How our brain makes memories

Memories often persist in our minds. Now, researchers from Duke University Medical Centre claim to have identified the machinery that helps make the reminiscences.

Washington, Oct 31: Memories often persist in our minds. Now, researchers from Duke University Medical Centre claim to have identified the machinery that helps make the reminiscences.
Plasticity, the ability of the brain to precisely rearrange the connections between its nerve cells, is the framework for learning and forming memories.

The researchers have identified a missing-link molecule that helps to explain the process of plasticity. They hope that the new find might lead to targeted therapies.

Dr Michael Ehlers, a Duke professor of neurobiology and senior author of the study said that the discovery of a molecule called myosin Vb (five-b) molecule that moves new receptors to the synapse so that the neuron (nerve cell) can respond more strongly helps to explain several observations about plasticity.

"This may be a general delivery system in the brain and in other types of cells, and could have significance for all cell signalling," he added.
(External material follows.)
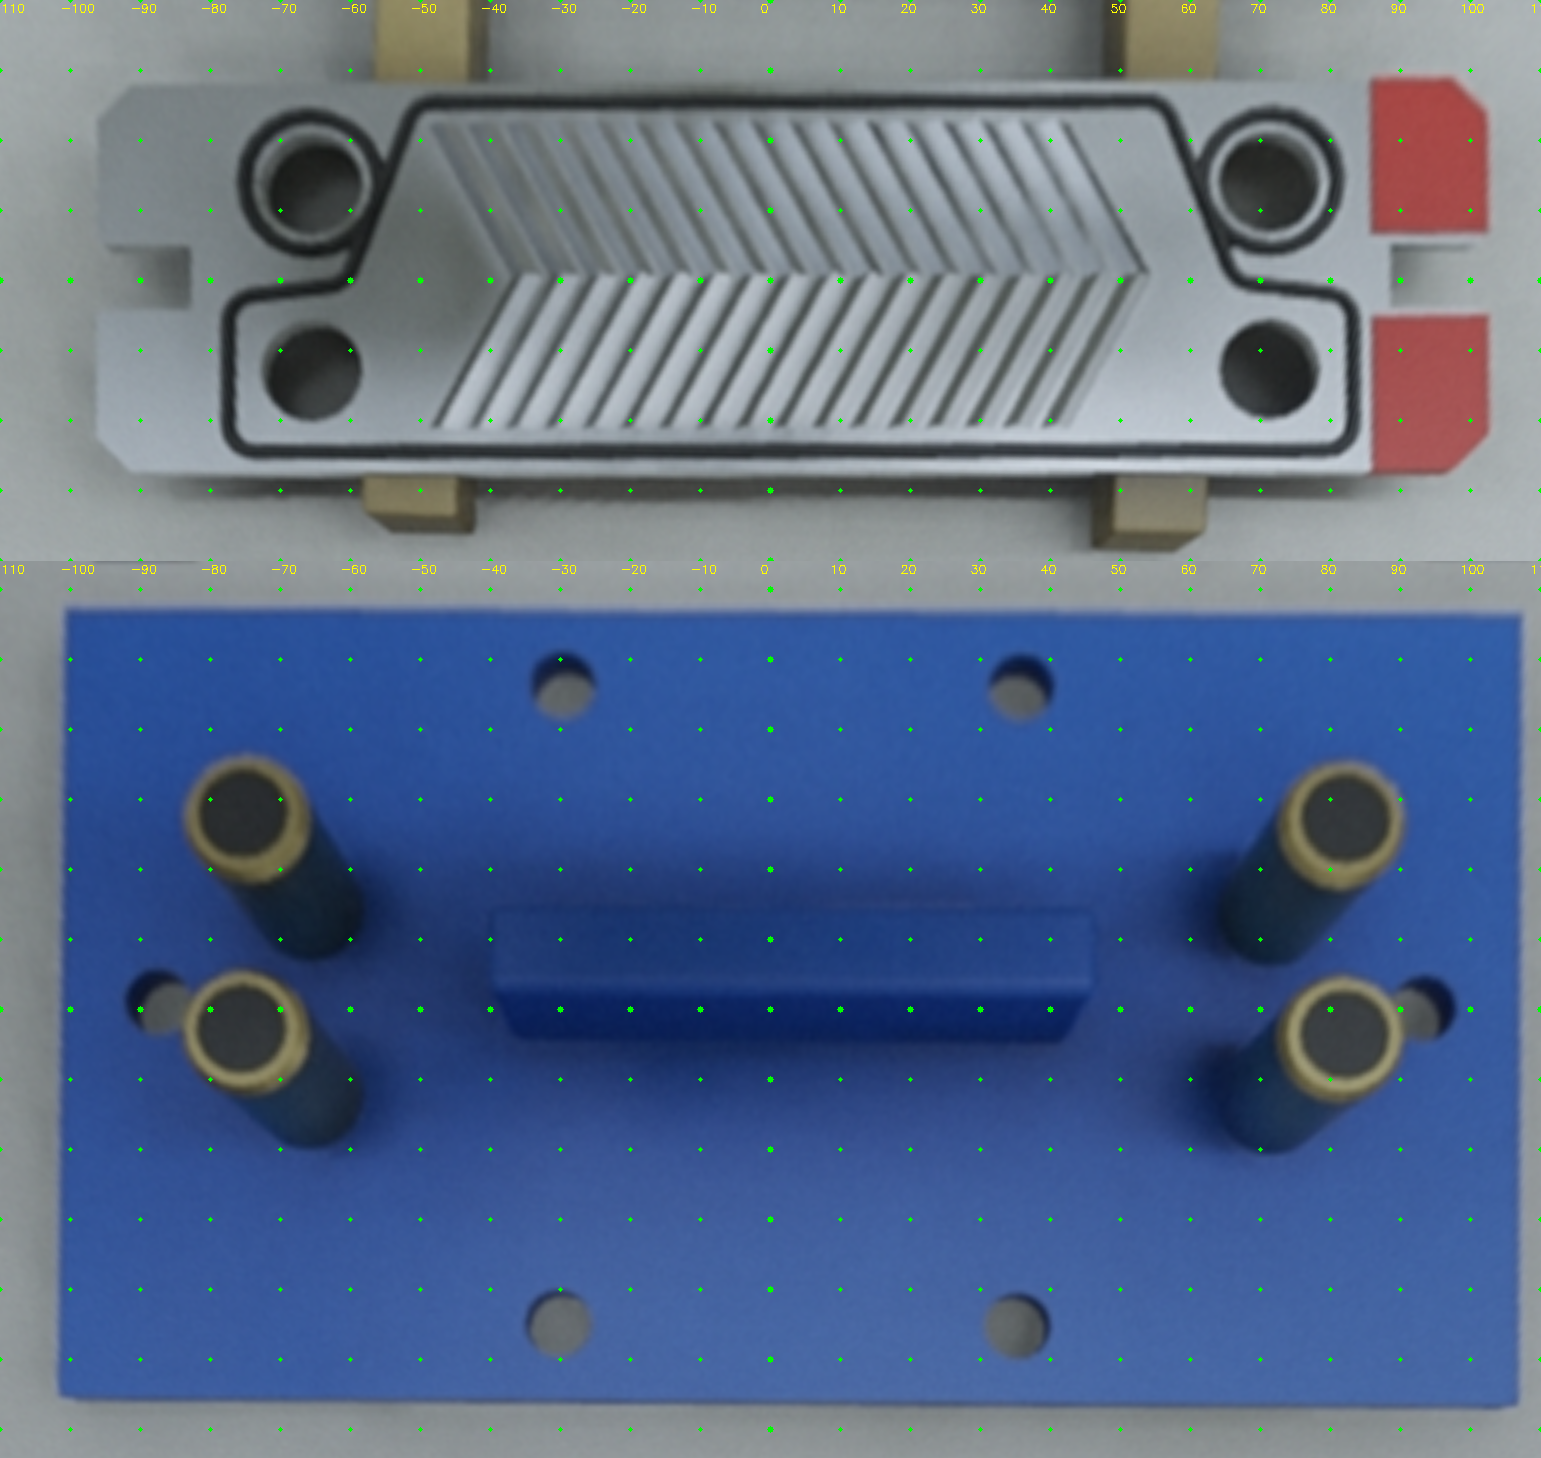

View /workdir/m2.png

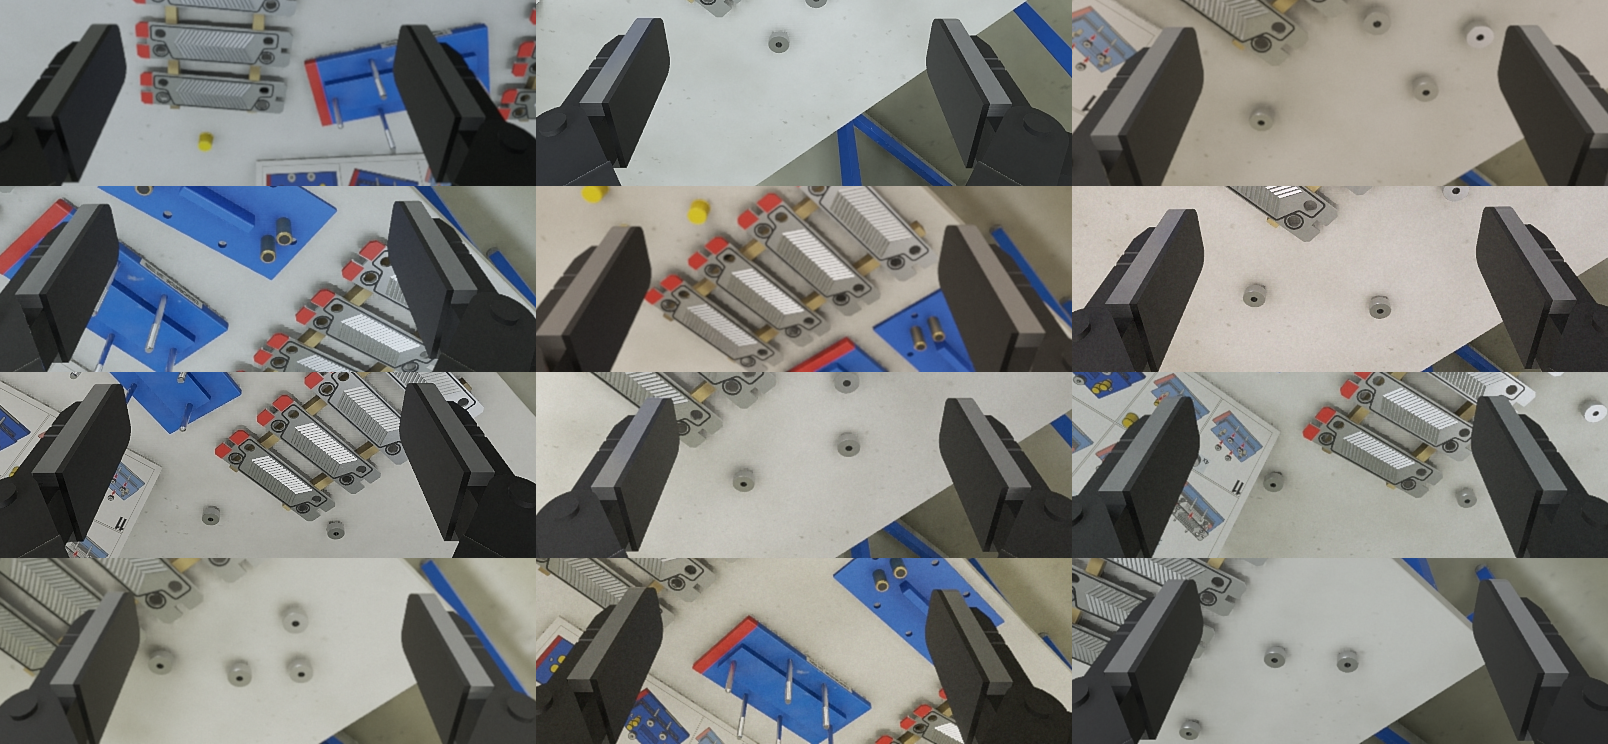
Ehlers said that the movement of neurotransmitter (chemical) receptors occurs through little packages that deliver molecules to the synapse when new memories form. What we have discovered is the molecular motor that moves these packages when synapses are active.

When neurons fire at the same time, their connections strengthen and a person can associate certain features.

"Once you have heard someone``s name, seen his face, where he was standing, all these features can be bound into a unified packet of information - a percept - and at a very cellular level this occurs by strengthening synaptic connections between co-active neurons," he said.

"One of earliest changes in Alzheimer``s disease is synapse dysfunction, so this molecule might be a new target for that disease," he said.

"Abnormal movement of receptors may be implicated in brain development, in autism," he added.

He said the molecule potentially is involved "in the abnormal electrical activity of epilepsy and the overactive brain pathways of addiction."

During the study, myosin Vb (five-b) molecule in hippocampal neurons responded to a flow of calcium ions from the synaptic space by popping up and into action. One end of the myosin is attached the meshlike actin filaments so it can "walk" to the end of the nerve cells where receptors are. On its other end, it tows an endosome, a packet that contains new receptors.

"These endosomes are like little memories waiting to happen," Ehlers said. "They are reservoirs of neurotransmitter receptors that brain cells deploy to add more receptors to a particular synapse. More receptors equals stronger synapses," he added.

The study is published in the Oct. 31 issue of Cell.